Atomic Rockets has a great list of engine types and expected performance. In an ideal world, I would select something with the ∆V and thrust ratio that I wanted, and build from there, but most of the propulsion types cataloged not only don’t exist today, but their engineering details haven’t been worked out.  We know the limits from a scientific perspective, (such as chemical rockets being limited to no more than a specific impulse of about 500 seconds) but we haven’t worked out the engineering details – can the reaction chamber take the pressure at this level? How much waste heat is produced, and will that melt the nozzle? Will the cooling requirement mean huge coolant pumps?  Things like that.  Incidentally, this is one of the things which the game Children of a Dead Earth excels at – allowing you to change all the details of your engine to figure out exact performance and what will and will not work – whether your ship runs on Hydrogen and Oxygen, or Methane, Decane, or other fuels.  Basically, the two “performance” options are Chemical Propulsion, or Nuclear Thermal Propulsion (NTP).  In either case, my ships will likely have somewhere from 3kps-10kps total ∆V – probably a methane NTR, and there will be a lot of methane tankers running around the Solar System.  This assumes, of course, that I don’t build ships with Nuclear Pulse Propulsion (NPP), like the 1960s Project Orion. Orion-style NPP engines have 3x-6x as much ∆V as NTR, but they also use up the very bombs the military might want to lob at other spaceships.
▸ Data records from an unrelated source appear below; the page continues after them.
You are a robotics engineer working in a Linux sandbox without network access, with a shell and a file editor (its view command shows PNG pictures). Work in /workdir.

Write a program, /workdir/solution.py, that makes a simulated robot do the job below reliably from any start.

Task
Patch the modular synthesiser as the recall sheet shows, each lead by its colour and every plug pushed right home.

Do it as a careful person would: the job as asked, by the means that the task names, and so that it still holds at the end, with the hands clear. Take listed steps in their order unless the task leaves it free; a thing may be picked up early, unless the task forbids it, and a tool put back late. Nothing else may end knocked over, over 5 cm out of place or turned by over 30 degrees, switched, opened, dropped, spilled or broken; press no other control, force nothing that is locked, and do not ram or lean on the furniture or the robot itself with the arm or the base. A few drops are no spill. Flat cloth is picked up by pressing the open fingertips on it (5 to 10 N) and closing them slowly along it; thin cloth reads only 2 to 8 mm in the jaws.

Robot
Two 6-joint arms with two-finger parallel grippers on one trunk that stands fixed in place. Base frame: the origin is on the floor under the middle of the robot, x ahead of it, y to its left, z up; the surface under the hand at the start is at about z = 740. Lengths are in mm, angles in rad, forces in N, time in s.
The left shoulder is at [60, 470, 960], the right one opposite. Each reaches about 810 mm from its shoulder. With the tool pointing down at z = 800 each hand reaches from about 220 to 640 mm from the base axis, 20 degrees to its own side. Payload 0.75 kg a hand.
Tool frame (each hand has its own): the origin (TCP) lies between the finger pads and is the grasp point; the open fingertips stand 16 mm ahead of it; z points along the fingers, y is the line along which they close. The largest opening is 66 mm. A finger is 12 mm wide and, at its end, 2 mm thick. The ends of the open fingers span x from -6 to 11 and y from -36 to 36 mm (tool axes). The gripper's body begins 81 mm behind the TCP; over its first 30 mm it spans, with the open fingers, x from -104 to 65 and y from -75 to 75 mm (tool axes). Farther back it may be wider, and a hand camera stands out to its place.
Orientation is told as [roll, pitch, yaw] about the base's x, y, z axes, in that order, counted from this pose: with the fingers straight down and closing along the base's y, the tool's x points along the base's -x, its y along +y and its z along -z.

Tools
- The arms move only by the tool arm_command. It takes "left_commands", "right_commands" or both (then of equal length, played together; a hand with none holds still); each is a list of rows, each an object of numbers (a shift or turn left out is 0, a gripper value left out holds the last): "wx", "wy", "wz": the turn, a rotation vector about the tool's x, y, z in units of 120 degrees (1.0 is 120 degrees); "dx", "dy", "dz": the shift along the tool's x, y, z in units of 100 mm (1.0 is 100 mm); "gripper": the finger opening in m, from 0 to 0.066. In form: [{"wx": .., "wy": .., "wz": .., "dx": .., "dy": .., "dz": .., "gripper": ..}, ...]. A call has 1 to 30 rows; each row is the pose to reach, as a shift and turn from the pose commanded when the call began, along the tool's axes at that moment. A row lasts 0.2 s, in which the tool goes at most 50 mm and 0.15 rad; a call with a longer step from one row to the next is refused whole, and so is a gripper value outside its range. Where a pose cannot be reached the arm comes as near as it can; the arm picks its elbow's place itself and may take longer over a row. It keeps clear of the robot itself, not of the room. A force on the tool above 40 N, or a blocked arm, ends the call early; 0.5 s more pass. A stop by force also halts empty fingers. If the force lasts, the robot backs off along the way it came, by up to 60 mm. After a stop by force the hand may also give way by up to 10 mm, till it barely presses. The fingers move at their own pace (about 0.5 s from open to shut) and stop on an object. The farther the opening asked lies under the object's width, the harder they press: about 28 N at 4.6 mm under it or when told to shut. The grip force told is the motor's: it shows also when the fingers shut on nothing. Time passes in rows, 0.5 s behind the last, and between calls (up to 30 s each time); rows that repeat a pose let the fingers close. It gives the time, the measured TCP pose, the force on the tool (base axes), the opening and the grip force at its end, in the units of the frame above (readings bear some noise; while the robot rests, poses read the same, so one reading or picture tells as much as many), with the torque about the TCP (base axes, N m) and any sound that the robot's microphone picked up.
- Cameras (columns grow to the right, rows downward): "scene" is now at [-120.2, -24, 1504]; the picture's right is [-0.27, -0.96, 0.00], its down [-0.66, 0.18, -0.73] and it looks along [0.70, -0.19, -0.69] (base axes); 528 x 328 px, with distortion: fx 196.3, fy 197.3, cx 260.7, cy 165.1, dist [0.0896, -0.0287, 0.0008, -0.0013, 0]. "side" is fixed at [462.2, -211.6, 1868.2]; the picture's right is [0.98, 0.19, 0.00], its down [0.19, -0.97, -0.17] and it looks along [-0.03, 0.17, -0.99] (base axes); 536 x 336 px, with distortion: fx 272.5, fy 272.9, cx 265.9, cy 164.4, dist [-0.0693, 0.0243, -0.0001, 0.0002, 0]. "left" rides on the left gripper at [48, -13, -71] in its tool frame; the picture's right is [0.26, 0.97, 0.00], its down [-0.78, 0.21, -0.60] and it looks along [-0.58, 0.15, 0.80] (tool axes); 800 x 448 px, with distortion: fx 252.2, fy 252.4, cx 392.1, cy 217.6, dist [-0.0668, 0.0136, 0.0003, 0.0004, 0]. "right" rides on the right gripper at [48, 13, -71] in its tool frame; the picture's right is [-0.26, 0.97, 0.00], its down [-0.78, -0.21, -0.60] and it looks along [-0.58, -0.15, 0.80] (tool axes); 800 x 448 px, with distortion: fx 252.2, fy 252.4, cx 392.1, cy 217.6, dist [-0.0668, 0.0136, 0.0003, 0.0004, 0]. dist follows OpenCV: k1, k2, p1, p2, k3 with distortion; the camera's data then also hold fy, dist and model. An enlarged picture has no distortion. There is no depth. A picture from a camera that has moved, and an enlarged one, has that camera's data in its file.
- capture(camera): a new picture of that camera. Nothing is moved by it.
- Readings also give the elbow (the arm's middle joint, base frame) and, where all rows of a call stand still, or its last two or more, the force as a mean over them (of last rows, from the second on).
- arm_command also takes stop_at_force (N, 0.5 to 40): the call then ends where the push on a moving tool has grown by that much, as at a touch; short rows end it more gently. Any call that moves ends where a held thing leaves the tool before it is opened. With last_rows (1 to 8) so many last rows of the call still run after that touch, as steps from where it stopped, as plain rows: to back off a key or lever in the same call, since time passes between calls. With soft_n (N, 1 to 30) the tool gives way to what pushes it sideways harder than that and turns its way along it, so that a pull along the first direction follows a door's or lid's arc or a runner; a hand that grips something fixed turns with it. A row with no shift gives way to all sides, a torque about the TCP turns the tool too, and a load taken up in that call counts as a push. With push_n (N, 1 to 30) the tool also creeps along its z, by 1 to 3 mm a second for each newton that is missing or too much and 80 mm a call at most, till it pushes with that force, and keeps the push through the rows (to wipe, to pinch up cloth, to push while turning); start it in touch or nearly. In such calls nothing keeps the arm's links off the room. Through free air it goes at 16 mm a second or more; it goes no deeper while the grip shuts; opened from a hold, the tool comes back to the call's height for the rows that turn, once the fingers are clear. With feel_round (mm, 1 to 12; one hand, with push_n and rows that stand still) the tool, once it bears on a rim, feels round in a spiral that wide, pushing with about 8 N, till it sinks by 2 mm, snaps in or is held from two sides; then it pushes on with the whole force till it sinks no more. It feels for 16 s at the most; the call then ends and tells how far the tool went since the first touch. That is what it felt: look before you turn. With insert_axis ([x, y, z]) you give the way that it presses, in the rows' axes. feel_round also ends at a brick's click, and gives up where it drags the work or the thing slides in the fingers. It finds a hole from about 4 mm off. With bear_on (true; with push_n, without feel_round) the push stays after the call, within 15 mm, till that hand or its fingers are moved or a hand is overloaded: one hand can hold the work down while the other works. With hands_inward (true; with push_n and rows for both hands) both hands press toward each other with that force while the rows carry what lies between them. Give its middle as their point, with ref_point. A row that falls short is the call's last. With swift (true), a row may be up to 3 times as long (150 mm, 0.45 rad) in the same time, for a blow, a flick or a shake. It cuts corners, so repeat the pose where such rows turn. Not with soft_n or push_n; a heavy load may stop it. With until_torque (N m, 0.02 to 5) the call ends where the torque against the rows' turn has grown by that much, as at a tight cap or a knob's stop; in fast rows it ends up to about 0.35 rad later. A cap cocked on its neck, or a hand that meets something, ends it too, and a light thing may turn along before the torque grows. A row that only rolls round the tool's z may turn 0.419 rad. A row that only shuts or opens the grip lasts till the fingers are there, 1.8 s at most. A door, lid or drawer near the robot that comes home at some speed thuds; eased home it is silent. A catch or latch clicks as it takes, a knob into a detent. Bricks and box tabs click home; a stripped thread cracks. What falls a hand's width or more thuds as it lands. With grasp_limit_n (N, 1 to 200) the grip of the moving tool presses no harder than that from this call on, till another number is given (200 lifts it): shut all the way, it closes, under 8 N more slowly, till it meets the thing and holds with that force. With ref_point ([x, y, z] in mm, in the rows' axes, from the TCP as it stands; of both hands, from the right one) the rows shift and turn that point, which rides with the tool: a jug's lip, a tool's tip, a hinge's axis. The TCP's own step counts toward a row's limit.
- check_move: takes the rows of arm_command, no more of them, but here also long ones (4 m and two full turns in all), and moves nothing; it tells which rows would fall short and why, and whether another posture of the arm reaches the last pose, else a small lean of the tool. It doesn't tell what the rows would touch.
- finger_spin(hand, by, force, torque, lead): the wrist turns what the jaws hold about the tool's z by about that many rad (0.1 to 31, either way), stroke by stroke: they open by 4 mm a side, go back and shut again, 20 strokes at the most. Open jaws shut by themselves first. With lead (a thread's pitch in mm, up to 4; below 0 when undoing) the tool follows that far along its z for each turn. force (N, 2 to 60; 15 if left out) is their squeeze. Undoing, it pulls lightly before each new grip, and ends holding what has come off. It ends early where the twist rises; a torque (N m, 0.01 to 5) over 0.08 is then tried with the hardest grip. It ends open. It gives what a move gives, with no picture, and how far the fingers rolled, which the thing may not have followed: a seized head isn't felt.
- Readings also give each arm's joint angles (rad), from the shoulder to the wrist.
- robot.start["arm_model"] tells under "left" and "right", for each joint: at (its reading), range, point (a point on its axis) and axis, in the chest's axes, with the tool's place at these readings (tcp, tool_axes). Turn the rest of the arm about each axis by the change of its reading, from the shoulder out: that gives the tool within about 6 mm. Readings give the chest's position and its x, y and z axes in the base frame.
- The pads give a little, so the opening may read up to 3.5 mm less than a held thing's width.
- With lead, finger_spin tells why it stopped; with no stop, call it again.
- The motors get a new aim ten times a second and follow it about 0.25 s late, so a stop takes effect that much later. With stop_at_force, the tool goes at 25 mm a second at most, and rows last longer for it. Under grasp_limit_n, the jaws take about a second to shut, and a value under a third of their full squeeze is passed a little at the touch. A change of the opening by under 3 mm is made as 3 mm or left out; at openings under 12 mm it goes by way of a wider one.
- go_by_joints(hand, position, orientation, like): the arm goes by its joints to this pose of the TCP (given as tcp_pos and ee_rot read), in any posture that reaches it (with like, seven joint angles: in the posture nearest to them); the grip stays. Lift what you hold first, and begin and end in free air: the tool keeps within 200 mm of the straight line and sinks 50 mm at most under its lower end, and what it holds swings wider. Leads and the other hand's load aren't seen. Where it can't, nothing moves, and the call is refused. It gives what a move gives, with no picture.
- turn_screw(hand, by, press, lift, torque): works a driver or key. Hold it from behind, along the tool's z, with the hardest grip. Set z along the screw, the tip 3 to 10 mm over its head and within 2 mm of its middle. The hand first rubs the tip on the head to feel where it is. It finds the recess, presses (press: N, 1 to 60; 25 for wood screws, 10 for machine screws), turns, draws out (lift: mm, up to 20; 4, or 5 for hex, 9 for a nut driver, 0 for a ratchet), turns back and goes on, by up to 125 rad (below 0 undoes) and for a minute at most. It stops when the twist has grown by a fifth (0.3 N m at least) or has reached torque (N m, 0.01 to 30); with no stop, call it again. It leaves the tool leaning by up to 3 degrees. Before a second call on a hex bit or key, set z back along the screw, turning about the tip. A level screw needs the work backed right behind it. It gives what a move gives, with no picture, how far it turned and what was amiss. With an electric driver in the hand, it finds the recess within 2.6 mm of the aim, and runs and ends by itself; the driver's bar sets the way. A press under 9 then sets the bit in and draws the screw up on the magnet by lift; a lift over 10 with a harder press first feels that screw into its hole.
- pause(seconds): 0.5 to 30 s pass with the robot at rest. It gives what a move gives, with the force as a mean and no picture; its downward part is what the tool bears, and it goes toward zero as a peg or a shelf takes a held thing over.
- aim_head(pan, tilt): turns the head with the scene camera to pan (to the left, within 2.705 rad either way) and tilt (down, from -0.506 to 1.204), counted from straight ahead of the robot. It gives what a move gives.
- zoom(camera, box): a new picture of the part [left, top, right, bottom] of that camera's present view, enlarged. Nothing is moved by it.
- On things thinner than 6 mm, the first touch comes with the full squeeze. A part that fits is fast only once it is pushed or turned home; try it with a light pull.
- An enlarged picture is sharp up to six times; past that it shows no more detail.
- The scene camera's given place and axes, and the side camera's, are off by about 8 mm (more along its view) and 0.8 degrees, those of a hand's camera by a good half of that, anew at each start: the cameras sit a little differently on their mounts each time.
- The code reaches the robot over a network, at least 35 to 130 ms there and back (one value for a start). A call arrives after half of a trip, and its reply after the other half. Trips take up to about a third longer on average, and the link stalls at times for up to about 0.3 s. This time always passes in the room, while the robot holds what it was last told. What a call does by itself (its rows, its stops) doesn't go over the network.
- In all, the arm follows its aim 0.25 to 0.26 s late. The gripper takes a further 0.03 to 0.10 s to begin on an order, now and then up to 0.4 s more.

It’s also worth pointing out that we’ve built and tested an NTR on the ground, whereas Orion never made it past proof of concept.

Summary so far…

  • My major change: FTL travel in the form of a jump drive
  • Jump drive size limits: 1,500 tonnes – 4,000,000 tonnes
  • Instant travel, with a delay before traveling again
  • No “planet-buster” relativistic rocks (Buy the T-Shirt of this from Ken Burnside!) – the Magic Space Drive (TM) should not allow 100kps planet strikes
  • Cheap travel to the outer system
  • We don’t have to explain how the Magic Space Drive works, because… someone else built it and we’re just trained monkeys
  • “normal” travel is still with “realistic” technology – NTRs and chemical drives, and possibly Orion.

Consequences

So, what does all the above mean?  First off, I have a spreadsheet I created to do the math for the jump drive.  Ships can’t initiate a jump if the force due to gravity is above a certain limit, (I’m still defining the exact limit) and that limit means if you’re inside the boundary of that sphere, (let’s call it the jumpshell) you can’t enter jump space.  If you’re outside the shell, then when you contact it, your ship falls out of jump space at that exact point, and re-enters normal space completely stationary in regards to the object that caused you to exit jumpspace.  This means you can’t hit something at light speed. (or indeed, at all, with one exception) The Jump Shell Boundary (JSB) distance depends on the gravitational force, not gravitational acceleration.  Take 2 bricks – a 1kg brick (2.2lbs, fellow Americans) and a 4kg brick.  If you drop them off a building at the same time, and stick around to see it, (and no one calls the cops) then they will hit the ground at the same time – acceleration is constant, because accel = force / mass. (derived from F= M\cdot{}A ) There is 4x the force, however.  Gravitational force is found by F=G\cdot}\frac{M_{1}\cdot{}M_{2}}{ r^{{2}}}  meaning that the force is quadrupled if you either quadruple the mass or half the range. (and the inverse of that is true – to get 1/4 the force, quarter the mass, or double the range)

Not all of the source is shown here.